Instructions & Copying
As I’ve written in another post, this one can be very challenging to ‘sell’ to students while accompanying it with understanding. ‘Genetic information’ is an accurate term, but also so buzzed-up that it’s hard to hear it and listen at the same time. Further complicating the issue is the challenge of identifying what ‘information’ is, what what the information ‘means’ in a cellular context. That’s why I strongly favor introducing the Central Dogma ‘out of sequence’. Start with proteins: they ‘do’ things, and the things they do are familiar to students at any level–carry oxygen in the blood, get the energy out of sugars, re-package the ‘energy currency of the cell’, move foods into cells and poisons out, tell us that we have seen or smelled something…
In my view, then, we should start a molecular view of the cell with molecules that are easy to understand… and then present the informational molecules as the instructions for making them, accompanied by the instructions for how, where, when and how much of the (generally) protein products to make. In this context, the ‘information’ has an easily identified purpose–we have set up the need (and niche) for it when we explained the machines that required making. So in my own classroom, I try to dispense with the term ‘information’ and focus hard on ‘instructions’. From there, it’s on to how the structure of the bases ‘holds’ and ‘dispenses’ instructions–through precise, one-to-one pairing interactions.
Signals & Control
Why do we teach the lac operon? Should we teach the lac operon? I think there’s a strong and clear ‘yes’ for this one. If you watch a white blood cell hunting or a puppy meeting itself in a mirror that stimulus-response is a big signature of living things. Evolution has refined a set of fantastic computing machines. In the case of multicellular organisms, the instructions unfold into a 3-dimensional entity, consisting of many complex parts. Development involves information about time and about the ‘sensation’ of neighbors. Cells ‘converse’ to instruct one another, to determine their environment.

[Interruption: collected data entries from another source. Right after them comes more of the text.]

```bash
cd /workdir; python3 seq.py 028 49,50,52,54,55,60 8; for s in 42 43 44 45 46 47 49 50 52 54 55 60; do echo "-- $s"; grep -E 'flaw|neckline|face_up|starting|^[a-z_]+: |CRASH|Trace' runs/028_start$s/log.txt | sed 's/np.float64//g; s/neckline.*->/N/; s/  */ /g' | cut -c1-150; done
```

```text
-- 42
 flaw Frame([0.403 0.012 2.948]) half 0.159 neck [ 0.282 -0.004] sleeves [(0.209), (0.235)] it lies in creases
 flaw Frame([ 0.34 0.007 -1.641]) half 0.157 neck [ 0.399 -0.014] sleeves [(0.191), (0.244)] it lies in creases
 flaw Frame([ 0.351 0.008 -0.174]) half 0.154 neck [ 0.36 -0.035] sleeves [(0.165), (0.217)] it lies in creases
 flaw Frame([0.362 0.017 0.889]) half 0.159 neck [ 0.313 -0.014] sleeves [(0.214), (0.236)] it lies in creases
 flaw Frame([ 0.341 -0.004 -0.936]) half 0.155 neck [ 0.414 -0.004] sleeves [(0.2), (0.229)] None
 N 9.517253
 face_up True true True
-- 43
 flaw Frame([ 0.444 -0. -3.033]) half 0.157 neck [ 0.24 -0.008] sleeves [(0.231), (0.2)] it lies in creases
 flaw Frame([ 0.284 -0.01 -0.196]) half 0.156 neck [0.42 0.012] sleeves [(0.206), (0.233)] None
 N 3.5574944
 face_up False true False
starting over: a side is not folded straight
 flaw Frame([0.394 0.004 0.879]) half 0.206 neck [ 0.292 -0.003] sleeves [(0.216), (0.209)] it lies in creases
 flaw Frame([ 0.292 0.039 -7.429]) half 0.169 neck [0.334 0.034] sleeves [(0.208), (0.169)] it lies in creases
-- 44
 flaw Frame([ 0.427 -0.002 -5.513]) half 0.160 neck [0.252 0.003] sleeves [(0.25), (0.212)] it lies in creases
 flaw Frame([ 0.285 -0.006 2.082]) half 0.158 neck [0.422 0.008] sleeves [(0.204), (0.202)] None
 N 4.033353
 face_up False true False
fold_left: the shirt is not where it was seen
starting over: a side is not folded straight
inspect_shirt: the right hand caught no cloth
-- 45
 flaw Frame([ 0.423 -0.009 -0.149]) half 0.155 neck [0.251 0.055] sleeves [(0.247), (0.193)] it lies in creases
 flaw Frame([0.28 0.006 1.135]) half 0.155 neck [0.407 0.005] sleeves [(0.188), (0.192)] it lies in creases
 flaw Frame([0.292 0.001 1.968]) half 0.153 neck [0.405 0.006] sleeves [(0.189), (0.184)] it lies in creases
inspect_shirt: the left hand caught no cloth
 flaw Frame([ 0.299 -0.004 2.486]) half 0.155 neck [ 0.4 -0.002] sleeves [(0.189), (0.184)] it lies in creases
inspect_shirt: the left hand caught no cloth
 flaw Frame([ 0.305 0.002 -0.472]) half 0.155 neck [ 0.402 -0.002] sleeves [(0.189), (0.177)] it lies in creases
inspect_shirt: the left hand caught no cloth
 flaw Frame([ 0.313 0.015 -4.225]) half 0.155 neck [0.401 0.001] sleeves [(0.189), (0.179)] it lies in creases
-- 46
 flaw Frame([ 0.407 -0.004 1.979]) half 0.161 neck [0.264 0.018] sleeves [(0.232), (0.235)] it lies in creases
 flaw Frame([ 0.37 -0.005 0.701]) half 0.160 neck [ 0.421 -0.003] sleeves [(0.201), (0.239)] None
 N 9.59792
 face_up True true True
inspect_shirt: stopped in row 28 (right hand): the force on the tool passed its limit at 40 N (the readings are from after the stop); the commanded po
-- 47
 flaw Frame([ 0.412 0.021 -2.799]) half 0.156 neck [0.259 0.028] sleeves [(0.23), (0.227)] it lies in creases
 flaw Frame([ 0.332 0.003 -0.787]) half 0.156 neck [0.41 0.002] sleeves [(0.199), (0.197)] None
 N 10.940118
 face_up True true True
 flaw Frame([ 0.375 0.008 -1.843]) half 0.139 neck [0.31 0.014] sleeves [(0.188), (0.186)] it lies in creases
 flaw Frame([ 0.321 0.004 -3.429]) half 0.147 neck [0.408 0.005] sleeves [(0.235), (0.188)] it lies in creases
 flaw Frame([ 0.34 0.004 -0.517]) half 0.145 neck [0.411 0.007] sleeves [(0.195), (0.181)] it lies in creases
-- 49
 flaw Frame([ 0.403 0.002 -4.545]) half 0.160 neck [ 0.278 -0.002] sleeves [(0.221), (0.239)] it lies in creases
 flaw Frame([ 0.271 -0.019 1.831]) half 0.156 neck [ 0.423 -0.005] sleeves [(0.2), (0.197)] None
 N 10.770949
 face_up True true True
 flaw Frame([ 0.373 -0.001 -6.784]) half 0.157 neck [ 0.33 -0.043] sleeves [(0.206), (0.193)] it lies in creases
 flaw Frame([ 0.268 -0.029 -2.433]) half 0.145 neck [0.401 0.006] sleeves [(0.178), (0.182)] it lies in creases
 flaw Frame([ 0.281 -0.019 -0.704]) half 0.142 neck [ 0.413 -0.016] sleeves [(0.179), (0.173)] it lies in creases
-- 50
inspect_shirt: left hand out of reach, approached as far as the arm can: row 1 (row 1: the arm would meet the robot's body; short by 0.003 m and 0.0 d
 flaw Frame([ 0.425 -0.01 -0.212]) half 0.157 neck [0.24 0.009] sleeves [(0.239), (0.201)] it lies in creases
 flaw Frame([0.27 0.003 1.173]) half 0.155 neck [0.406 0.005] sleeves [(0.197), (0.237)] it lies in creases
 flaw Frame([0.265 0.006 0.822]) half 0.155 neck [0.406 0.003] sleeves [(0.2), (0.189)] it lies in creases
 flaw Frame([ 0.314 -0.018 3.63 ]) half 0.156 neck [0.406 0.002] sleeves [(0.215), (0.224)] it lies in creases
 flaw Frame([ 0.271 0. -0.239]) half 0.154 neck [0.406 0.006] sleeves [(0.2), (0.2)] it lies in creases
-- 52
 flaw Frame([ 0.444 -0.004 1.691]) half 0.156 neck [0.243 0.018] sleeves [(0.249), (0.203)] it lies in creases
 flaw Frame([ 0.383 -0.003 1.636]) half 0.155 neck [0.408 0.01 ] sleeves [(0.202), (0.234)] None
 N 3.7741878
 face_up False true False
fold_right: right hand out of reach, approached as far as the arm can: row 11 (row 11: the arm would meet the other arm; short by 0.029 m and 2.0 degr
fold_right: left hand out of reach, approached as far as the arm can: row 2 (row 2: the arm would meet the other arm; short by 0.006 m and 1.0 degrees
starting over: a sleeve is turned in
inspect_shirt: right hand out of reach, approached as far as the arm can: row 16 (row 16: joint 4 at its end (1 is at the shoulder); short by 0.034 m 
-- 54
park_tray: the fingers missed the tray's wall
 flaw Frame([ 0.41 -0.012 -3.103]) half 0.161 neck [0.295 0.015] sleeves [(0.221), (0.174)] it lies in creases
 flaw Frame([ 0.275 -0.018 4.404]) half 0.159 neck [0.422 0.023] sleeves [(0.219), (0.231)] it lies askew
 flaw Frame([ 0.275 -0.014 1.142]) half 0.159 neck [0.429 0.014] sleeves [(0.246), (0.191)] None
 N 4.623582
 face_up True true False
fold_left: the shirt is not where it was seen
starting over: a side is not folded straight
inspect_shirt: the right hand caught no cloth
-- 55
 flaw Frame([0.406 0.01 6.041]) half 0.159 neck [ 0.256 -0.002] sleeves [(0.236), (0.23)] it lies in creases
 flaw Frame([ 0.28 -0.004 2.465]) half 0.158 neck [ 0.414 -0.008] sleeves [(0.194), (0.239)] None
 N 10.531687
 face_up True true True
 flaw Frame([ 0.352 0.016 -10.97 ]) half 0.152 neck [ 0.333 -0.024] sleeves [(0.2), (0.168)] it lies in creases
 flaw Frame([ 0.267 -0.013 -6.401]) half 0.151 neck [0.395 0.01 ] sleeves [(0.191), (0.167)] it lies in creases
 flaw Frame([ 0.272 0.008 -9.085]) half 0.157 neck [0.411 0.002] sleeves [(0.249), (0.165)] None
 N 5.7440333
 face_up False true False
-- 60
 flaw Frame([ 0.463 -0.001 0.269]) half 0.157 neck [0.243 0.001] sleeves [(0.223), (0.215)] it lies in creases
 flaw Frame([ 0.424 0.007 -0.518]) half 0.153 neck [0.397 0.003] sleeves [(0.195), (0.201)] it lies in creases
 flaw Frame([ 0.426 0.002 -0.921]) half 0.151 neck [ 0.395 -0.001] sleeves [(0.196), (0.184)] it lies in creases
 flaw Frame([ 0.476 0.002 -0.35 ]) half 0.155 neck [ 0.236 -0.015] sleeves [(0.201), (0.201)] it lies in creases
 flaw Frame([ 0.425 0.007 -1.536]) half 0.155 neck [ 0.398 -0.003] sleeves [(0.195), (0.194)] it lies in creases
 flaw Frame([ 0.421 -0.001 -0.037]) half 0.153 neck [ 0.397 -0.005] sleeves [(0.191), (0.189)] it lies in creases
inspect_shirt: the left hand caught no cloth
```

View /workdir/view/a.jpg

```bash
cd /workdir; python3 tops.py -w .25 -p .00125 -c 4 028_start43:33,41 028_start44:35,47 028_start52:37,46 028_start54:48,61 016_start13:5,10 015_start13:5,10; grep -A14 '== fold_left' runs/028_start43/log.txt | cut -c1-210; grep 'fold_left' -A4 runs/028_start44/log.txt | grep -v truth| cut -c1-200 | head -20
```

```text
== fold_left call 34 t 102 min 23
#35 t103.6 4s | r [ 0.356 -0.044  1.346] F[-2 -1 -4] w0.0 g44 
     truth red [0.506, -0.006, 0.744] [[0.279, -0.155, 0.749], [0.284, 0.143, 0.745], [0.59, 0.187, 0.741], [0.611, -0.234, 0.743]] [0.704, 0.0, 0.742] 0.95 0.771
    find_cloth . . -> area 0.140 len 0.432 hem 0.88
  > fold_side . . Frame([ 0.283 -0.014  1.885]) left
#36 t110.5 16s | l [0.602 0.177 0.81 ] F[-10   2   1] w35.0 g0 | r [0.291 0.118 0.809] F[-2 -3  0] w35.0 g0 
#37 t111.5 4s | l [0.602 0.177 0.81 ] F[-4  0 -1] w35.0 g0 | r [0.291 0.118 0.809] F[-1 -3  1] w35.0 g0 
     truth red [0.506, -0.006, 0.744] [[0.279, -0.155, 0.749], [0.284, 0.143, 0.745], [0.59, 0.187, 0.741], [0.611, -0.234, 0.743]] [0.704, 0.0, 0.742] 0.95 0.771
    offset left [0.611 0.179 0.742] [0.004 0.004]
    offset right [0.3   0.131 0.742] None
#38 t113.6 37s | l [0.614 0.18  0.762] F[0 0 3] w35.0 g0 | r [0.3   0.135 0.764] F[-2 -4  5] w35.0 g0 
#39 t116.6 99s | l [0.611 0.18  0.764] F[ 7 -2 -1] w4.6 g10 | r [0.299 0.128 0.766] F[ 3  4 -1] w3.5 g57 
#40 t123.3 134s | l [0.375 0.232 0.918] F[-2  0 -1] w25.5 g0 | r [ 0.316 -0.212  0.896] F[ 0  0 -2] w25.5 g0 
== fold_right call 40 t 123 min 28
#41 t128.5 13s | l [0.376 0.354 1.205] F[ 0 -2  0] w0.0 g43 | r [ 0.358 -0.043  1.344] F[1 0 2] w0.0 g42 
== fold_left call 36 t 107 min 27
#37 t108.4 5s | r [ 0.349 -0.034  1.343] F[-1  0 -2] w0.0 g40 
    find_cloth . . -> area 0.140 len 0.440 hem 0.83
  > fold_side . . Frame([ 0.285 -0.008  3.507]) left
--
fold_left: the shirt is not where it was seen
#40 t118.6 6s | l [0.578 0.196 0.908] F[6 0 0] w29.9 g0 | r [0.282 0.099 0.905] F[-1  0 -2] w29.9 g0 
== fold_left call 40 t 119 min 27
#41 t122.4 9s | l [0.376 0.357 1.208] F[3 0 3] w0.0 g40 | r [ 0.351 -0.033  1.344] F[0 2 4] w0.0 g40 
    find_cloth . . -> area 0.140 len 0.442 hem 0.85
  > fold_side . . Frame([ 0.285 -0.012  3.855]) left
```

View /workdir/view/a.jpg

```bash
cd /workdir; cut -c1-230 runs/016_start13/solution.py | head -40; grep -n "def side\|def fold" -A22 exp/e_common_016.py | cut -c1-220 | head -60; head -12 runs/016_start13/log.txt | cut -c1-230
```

Even once a bio-machine (be it a protein, a cell, or an organism) is assembled and functioning at ‘steady state’, constant input about the environment must be welcomed, interpreted, and acted upon. The lac operon is a wonderful example of this. An E. coli cell needs to make optimal decisions about eating, because it is in constant competition with its brethren (sistren?). To make good decisions about lactose, it needs to know 1) is there any? and 2) is there better food (glucose) that should be eaten first? While currently under re-examination, the old model of functional implementation is delightful: #1 is mediated through repressor binding of lactose (allolactose for the sticklers) and #2 through CAP via cAMP. Two pieces of information, two proteins, all synthesized into ‘correct’ action on a stretch of DNA adjoining that which much be controlled.
Summary & Synthesis
Unfortunately, this theoretical organization doesn’t necessarily dovetail into a curriculum. Energetics is large, complex, and entails both ‘eating sugar’ and ‘making it’ via photosynthesis. These processes share too much in common to be treated separately. But in my view, this nonetheless constitutes a ‘bubble’ that must be pulled out of the chain above so the existence of proteins can be linked to the instructions for them… and the instructions deserve careful exploration before their regulation!
So… a work in progress. But I think it’s terribly important that before designing a course or textbook to teach the key concepts in biology, we determine what they are… and how they relate to each other!